Begini. Bercerita dengan Adin rasanya seperti mendengar tukang obat keliling berorasi di pasar. Ia orator handal dan agitator yang memikat, tetapi kadang menjengkelkan dalam urusan minta ditraktir makan coto, pallubasa, dan lalapan di Arum Dalu. Dulu, aku sering dapat rezeki dari menulis esai di media daring dan menang mengikuti lomba menulis. Entah mengapa, Adin selalu mengetahui hal itu. Ia langsung menghubungiku untuk minta ditraktir makan dengan pujian yang bisa bikin Milea tak jadi jatuh cinta pada Dilan. Kami pun bergegas menuju Arum Dalu. Aku hanya menganggarkan uang buat dua orang makan ayam lalapan. Tetapi, yang datang di meja kami adalah satu ayam goreng dan satu ikan kakap segar berukuran nyaris satu kilogram. Anjir. Mentang-mentang ditraktir dengan dalih merayakan tulisanku yang menang lomba, Adin seenaknya memesan makanan. Aku tentu saja kalap karna uang didompet tidak cukup. Adin memang minta dismack-down, tetapi aku sadar bisa membahagiakan kawan yang tak jadi terbang ke Belanda untuk kursus singkat karena permohonannya tak disetujui, merupakan ibadah sosial. Ya sudah ikhlas saja.

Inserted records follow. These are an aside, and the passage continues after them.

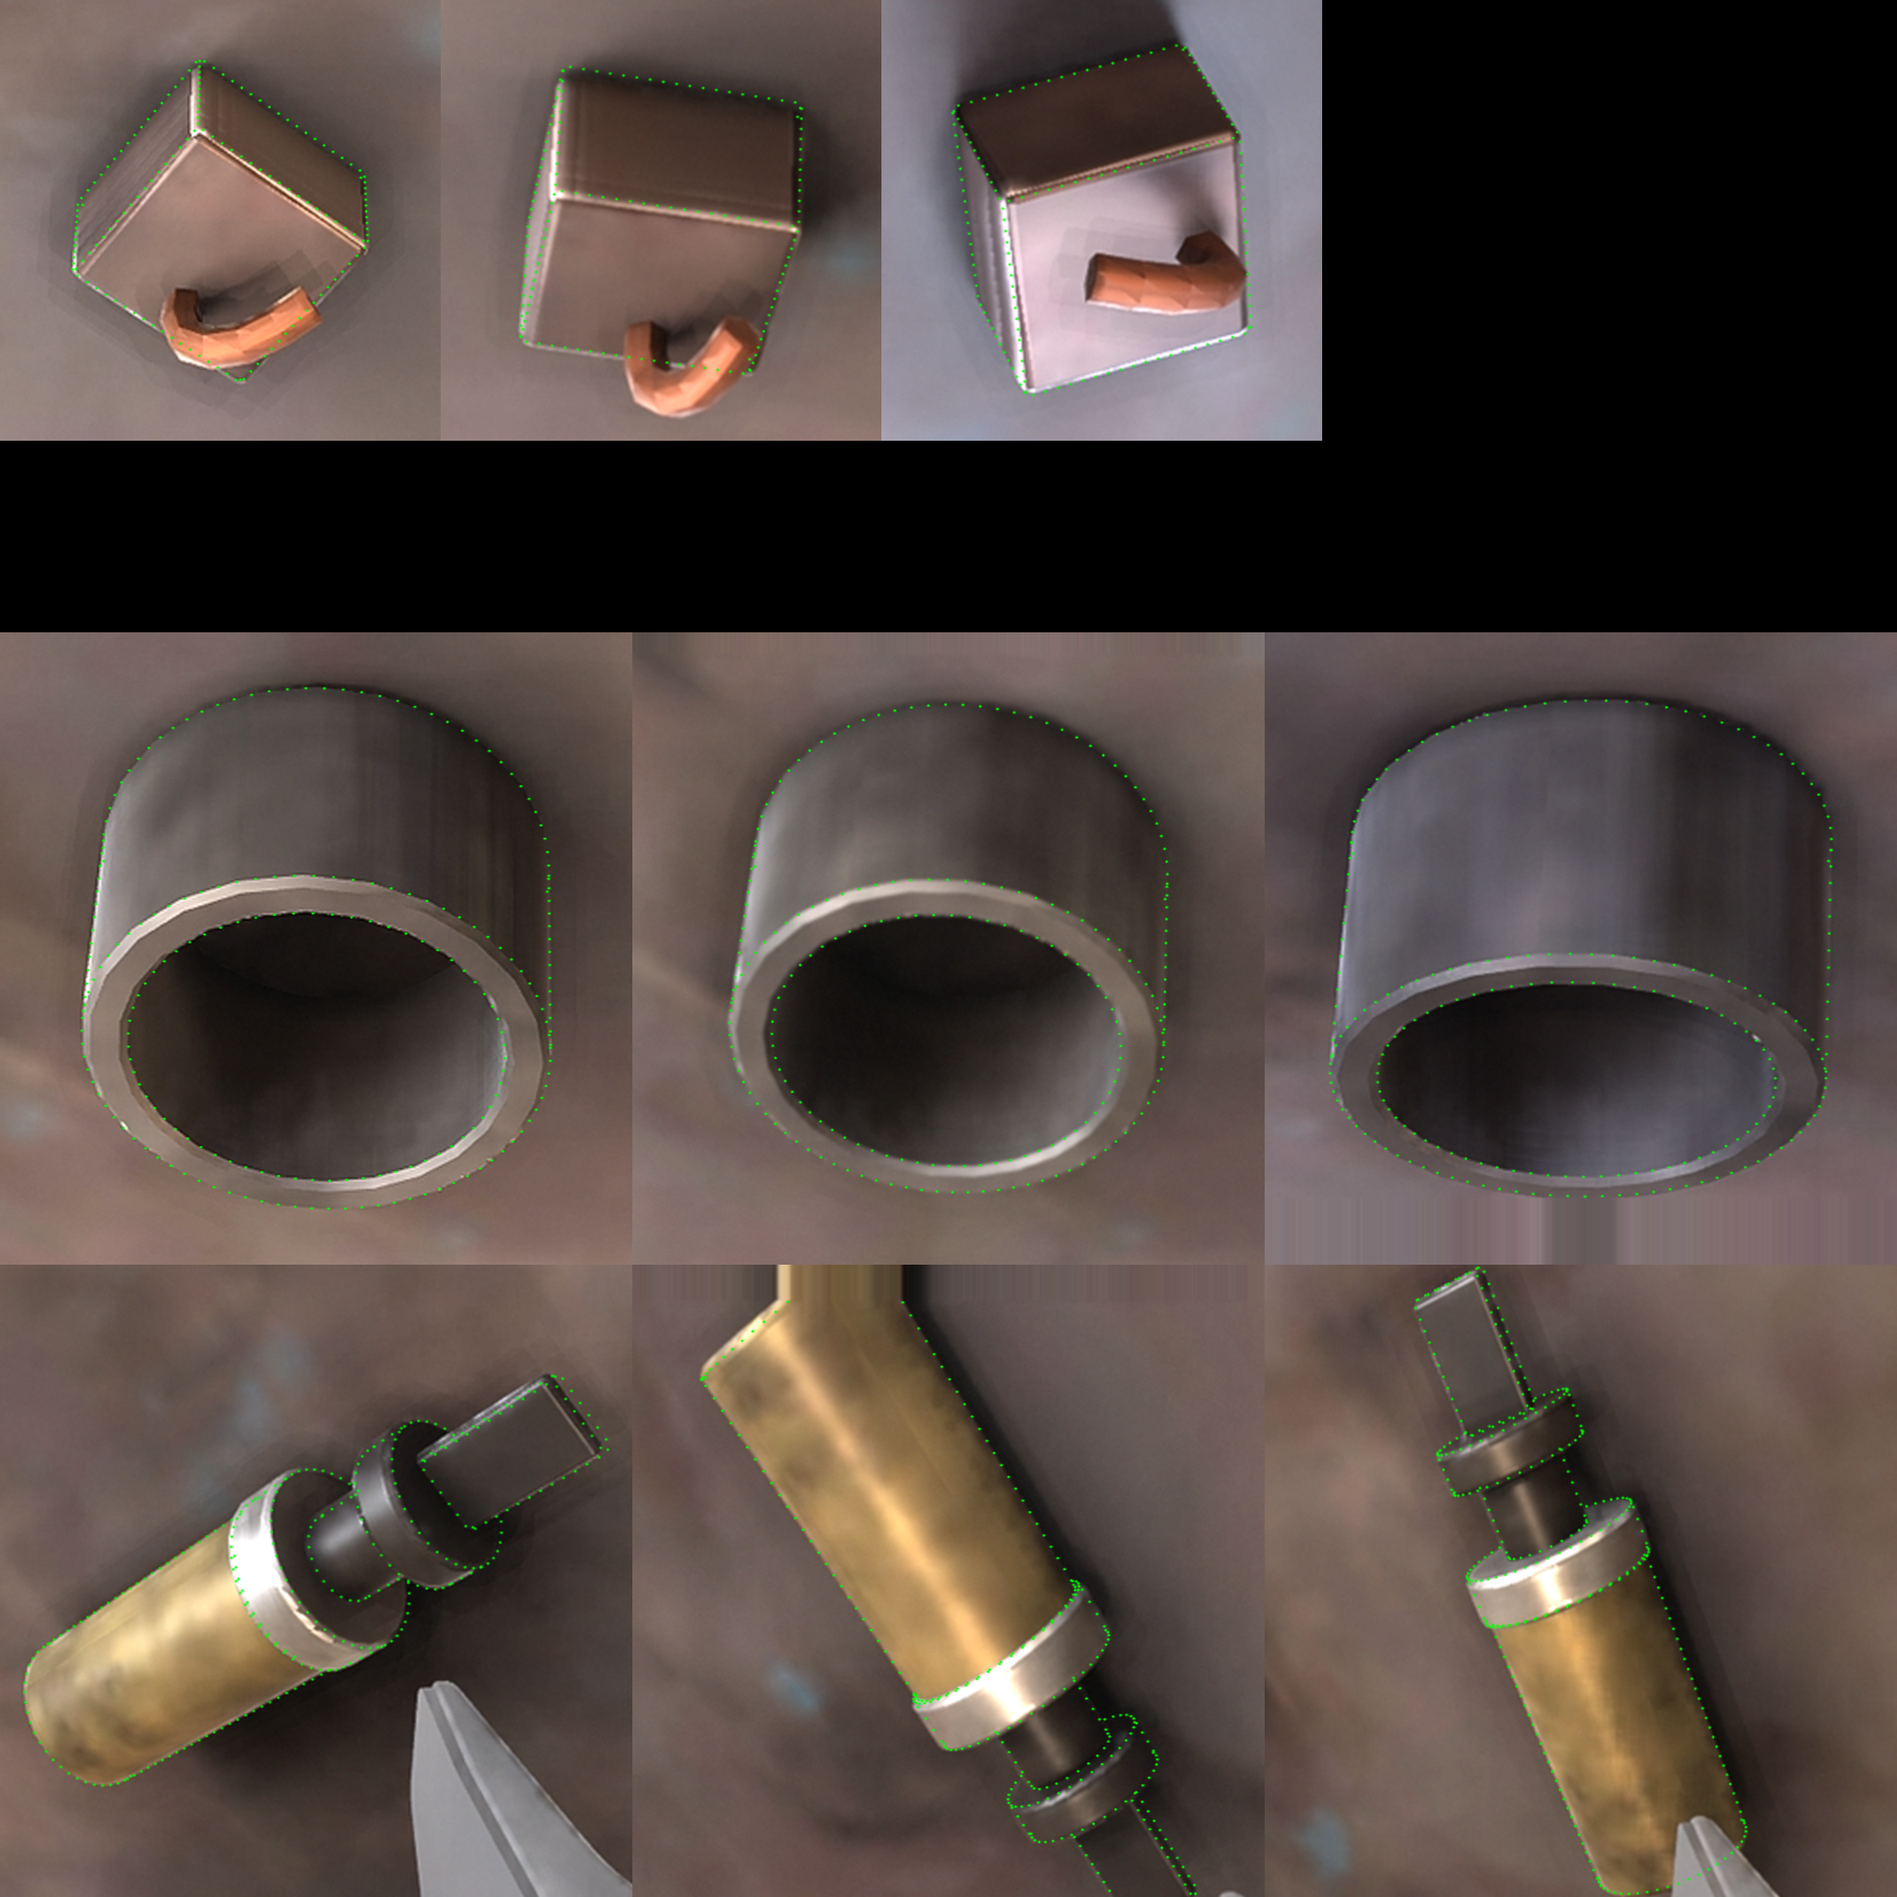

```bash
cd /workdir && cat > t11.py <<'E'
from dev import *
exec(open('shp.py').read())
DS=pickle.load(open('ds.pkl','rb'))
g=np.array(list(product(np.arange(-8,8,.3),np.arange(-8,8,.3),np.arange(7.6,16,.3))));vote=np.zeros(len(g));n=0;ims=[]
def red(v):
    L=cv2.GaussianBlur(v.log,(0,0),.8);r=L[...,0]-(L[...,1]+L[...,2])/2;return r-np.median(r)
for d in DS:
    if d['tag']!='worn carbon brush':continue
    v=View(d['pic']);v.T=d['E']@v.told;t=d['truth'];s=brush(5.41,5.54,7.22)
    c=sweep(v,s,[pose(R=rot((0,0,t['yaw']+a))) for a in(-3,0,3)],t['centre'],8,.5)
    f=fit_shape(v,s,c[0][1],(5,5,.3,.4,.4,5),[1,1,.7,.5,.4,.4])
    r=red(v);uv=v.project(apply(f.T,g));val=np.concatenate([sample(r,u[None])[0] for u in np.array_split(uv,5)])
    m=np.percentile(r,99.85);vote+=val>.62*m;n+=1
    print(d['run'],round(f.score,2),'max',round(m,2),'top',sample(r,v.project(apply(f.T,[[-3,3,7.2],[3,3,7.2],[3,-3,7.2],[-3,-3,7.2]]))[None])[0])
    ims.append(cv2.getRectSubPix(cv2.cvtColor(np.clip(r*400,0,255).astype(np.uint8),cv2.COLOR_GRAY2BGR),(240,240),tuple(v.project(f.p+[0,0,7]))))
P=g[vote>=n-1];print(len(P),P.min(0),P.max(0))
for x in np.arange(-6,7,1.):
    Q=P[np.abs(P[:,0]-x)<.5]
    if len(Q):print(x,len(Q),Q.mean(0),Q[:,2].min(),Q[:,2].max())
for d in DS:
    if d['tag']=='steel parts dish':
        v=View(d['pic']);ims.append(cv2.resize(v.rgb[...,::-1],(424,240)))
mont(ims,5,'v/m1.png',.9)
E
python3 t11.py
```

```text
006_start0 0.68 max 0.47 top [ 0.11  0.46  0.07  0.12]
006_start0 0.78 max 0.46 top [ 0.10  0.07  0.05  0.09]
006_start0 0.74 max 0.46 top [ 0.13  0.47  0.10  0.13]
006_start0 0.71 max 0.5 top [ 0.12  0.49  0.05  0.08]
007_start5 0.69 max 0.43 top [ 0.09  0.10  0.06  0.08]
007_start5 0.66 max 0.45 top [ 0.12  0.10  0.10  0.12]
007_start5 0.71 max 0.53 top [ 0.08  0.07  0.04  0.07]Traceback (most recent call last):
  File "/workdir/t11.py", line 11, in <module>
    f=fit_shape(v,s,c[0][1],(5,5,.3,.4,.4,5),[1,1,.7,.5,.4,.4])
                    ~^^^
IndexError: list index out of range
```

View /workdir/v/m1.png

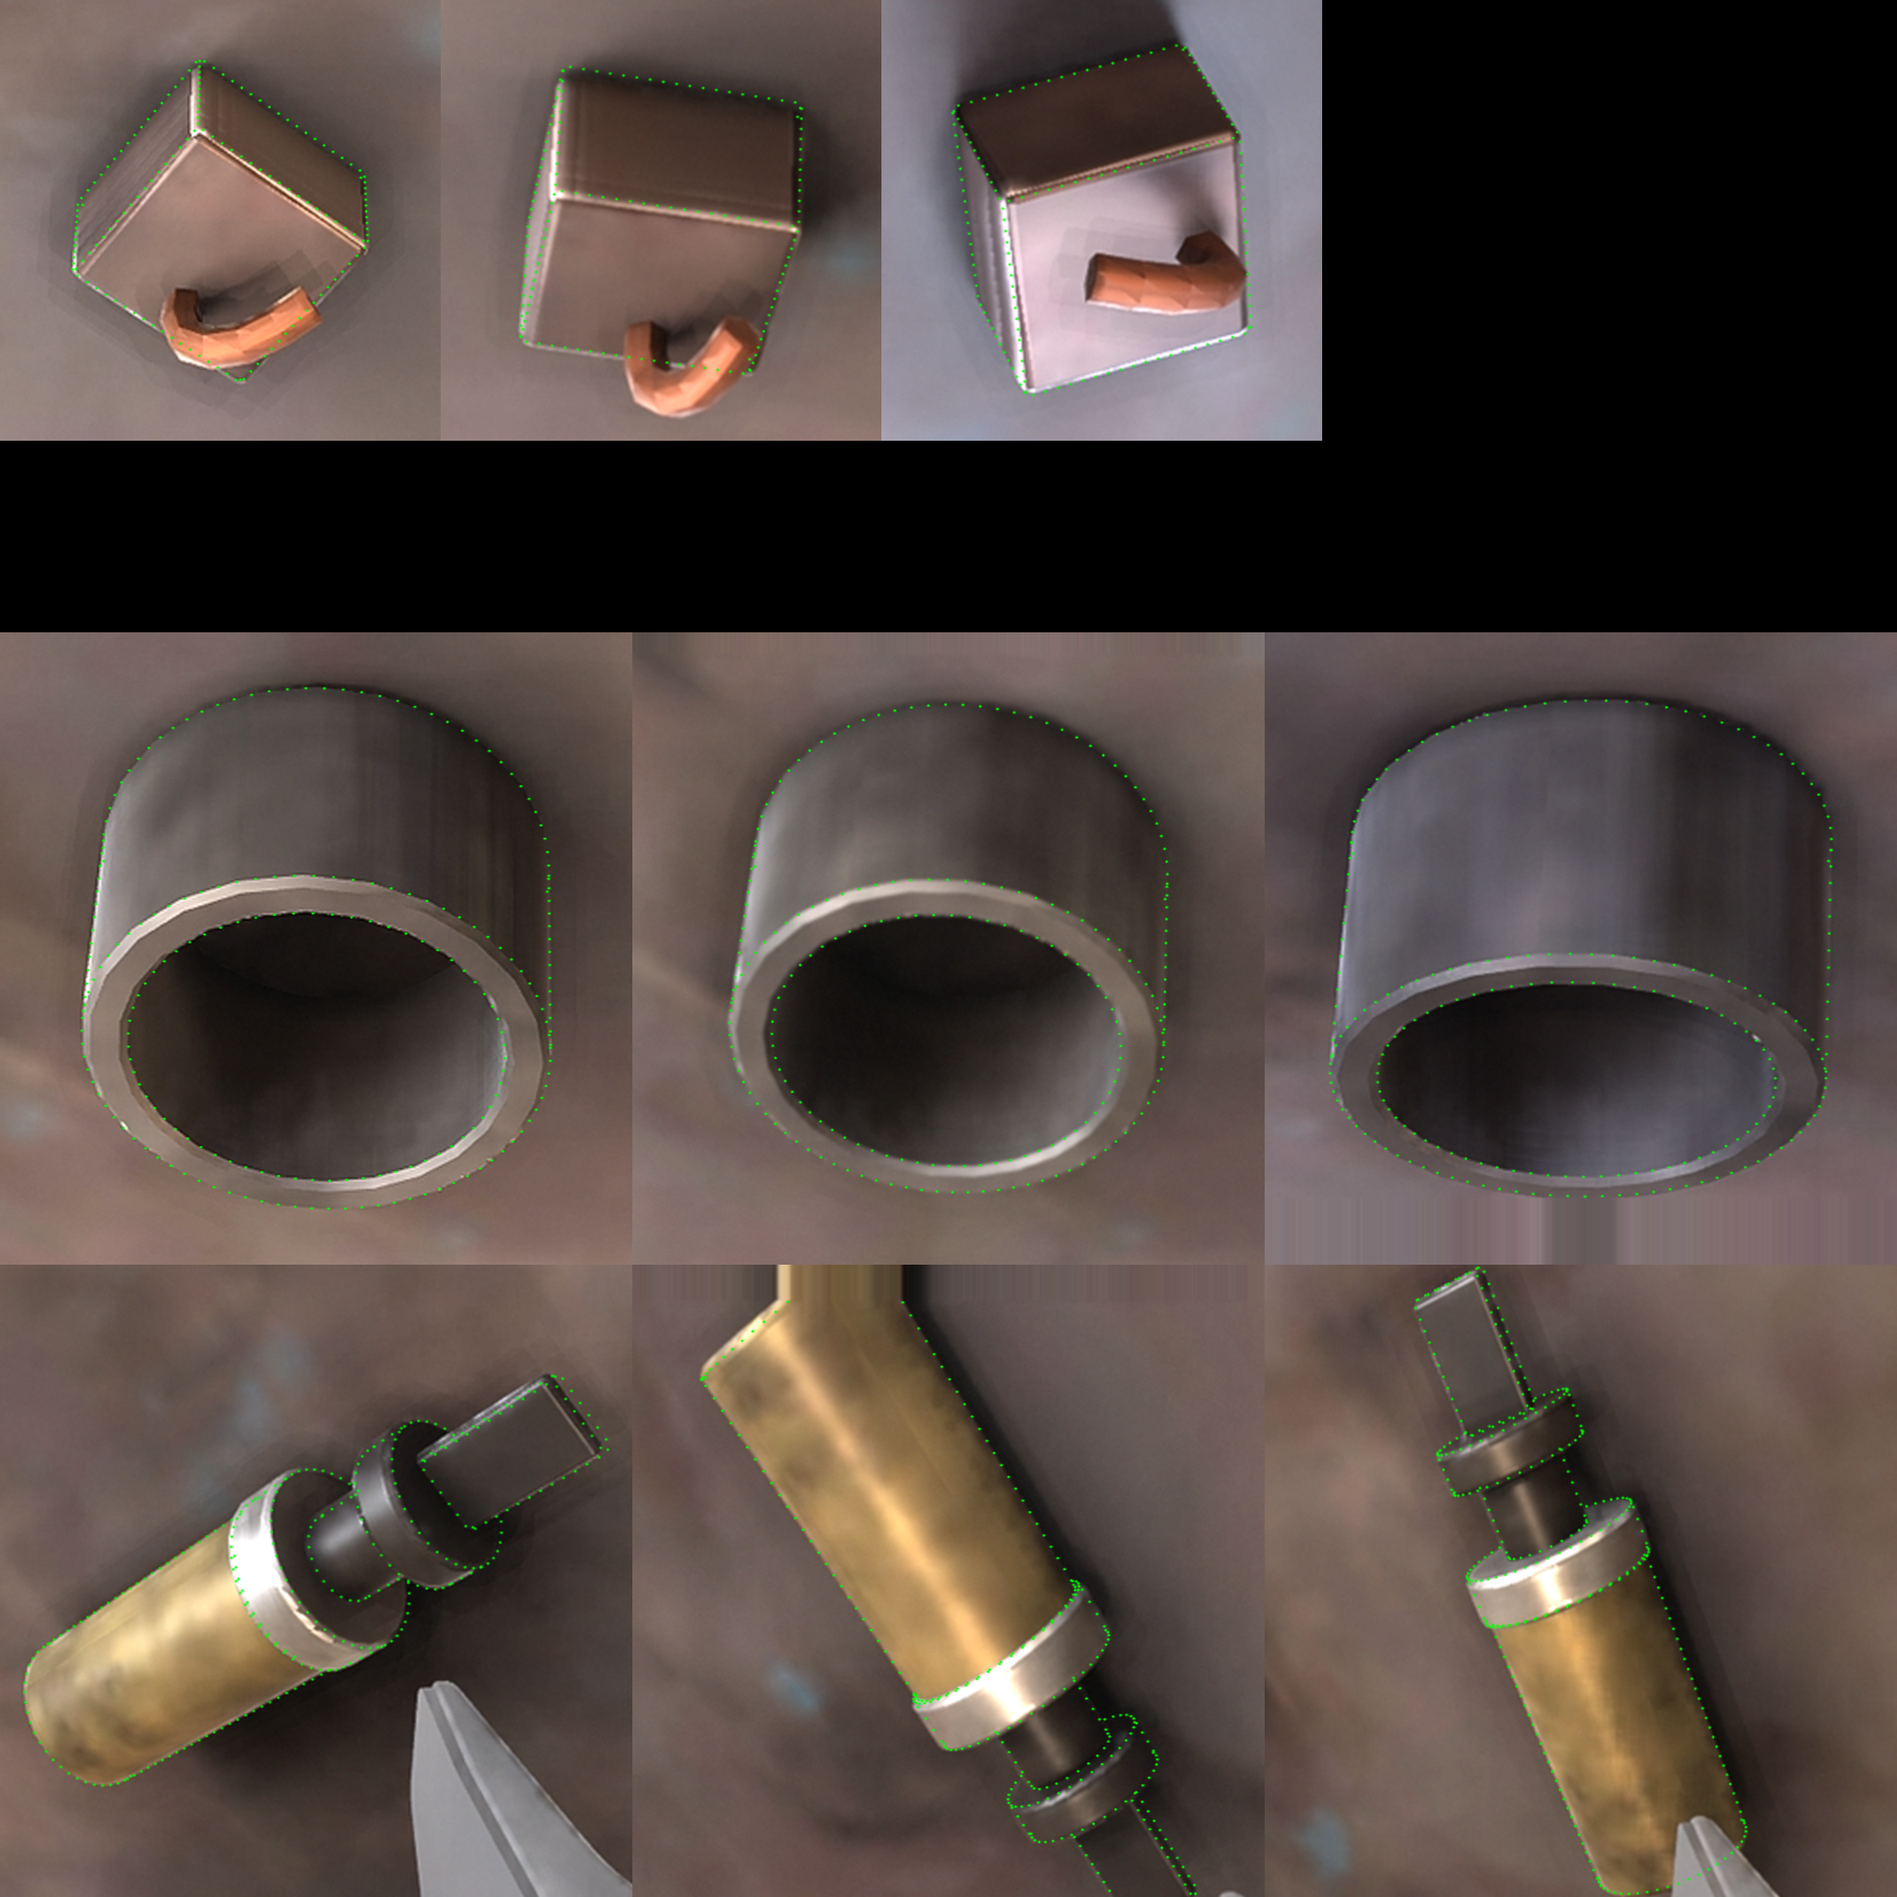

Hari ini, 20 Maret 2021, Adin menikahi junior di fakultasnya. Sebuah pilihan hidup, pilihan religius, pilihan estetis yang menggembirakan. Tapi aku tak bisa datang. Apakah seorang kawan yang tidak datang ke acara pernikahan kawannya perlu meminta maaf? Kupikir tidak. Ia pasti mengerti. Kecuali jika aku menganggap kawan sekamarku itu, orang asing yang baru berteman kemarin sore. Hehe. Dari pedalaman Kalimantan Selatan, doa-doa terbaik kukirmkan lewat udara. Lewat kuota. hehe.